Violations of musical freedom of expression in 2014


Freemuse monitored and documented violations of freedom of expression for musicians on in 2014.

Musicians around the world are facing imprisonment, attacks, and censorship in attempts by government and non-state actors to silence the music.

In 2014, Freemuse registered a total number of 90 attacks and violations against musicians’ rights to musical freedom of expression. The cases include:

• 1 musician killed
• 17 musicians imprisoned
• 9 musicians attacked and
• 14 musicians prosecuted

Russia tops the unflattering list with 15 cases followed by China with 13 and Turkey with nine cases, according to the Freemuse tally released today. Governmental pre-censorship practices in countries such as Iran, Saudi Arabia and North Korea severely damage music life but cannot be statistically measured.
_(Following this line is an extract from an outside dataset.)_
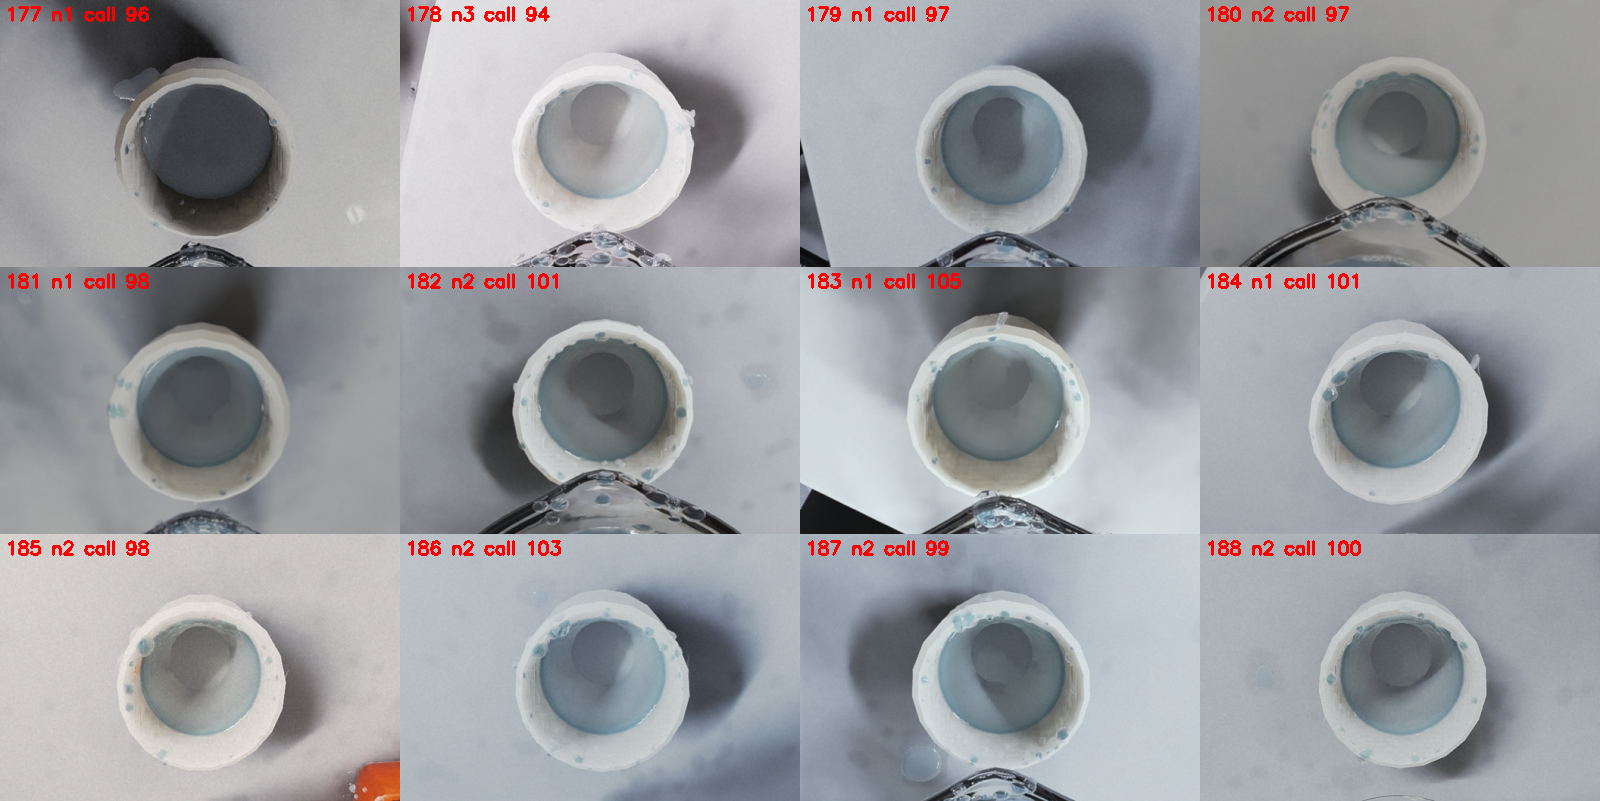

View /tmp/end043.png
“Silencing musicians with violence, imprisonment and intimidations not only violates the individual’s right to freedom of expression, it robs local and global communities of the joy and critical perspectives expressed through music,” said Freemuse Executive Director Ole Reitov.

“It is crucial that national governments respect their obligations to implement international human rights conventions.”

Daily threats
In Pakistan, Pashto singer Gulnaz was killed when gunmen entered her house and shot her dead. Attacks on female singers are not uncommon in the Khyber Pakhtunkhwa province where music creators and music shops almost daily are facing threats on music life.

In China — one of the great violators of artistic freedom — you don’t get away with music and lyrics addressing the suppression of Tibetan cultural identity. China continues to detain and imprison musicians, who criticise Chinese cultural hegemony. Currently China keeps a dozen Tibetan musicians in detention and imprisonment.

Turkey and Russia — frequently with nationalistic and political overtones — continue to persecute musicians accentuating the troubling erosion of democracy and human rights in the two countries.

How do you register effects of threats and fear?
Analysing the 2014 Freemuse annual statistic on violations of musical freedom of expression, the absence of documentation from Afghanistan, Syria and Mali is striking. In Afghanistan hundreds of musicians live in constant fear of being targeted by the Taliban. In Syria music has come to a standstill in IS-controlled areas, and in northern Mali music activities are still heavily affected by threats from jihadists.

But Freemuse’s statistics only register recorded and verified attacks on individuals, events or shops. Statistics do not portray the fear of being attacked shared by musicians in many countries.

Once you have faced four masked men armed with Kalashnikovs entering your house telling you to ‘stop this filth’ — you have at least one serious reason to discontinue playing music. And once a wedding party celebrating the ‘event of their life’ with music has been threatened in a remote village, other families in the district planning wedding parties will think twice before engaging local musicians.

Widespread self-censorship
Our statistics do not portray the widespread fear of repression, which leads to self-censorship. And very few artists openly acknowledge having avoided addressing certain issues. In some countries such as Senegal you may criticise the president without being picked up by the police next morning, but as one of Africa’s most prominent rappers, Awadi, who frequently addresses controversial political issues, told Freemuse: “In Senegal it is difficult for me to talk about religion.”

In Morocco you neither criticise religion nor the King – not to mention police brutality or corruption. Morocco, a country portraying itself a moderate, modern state, has no tolerance for such criticism and has imprisoned several rappers in 2014, who dared confront the taboos.

Iran discriminates women artists
Iran with a corrupt censorship system and institutionalised discrimination against women artists should be in this “league” of abusers. But as hundreds of musicians do not even care trying to get permission to perform or publish their music in Iran, Freemuse is not able make even a slight estimate of the effects of censorship.

“We have said this before,” adds Ole Reitov. “The statistics only portray the tip of the iceberg. And unlike real icebergs, which are increasingly melting as an effect of global warming, our ‘icebergs’ seem to expand under the surface of statistics.”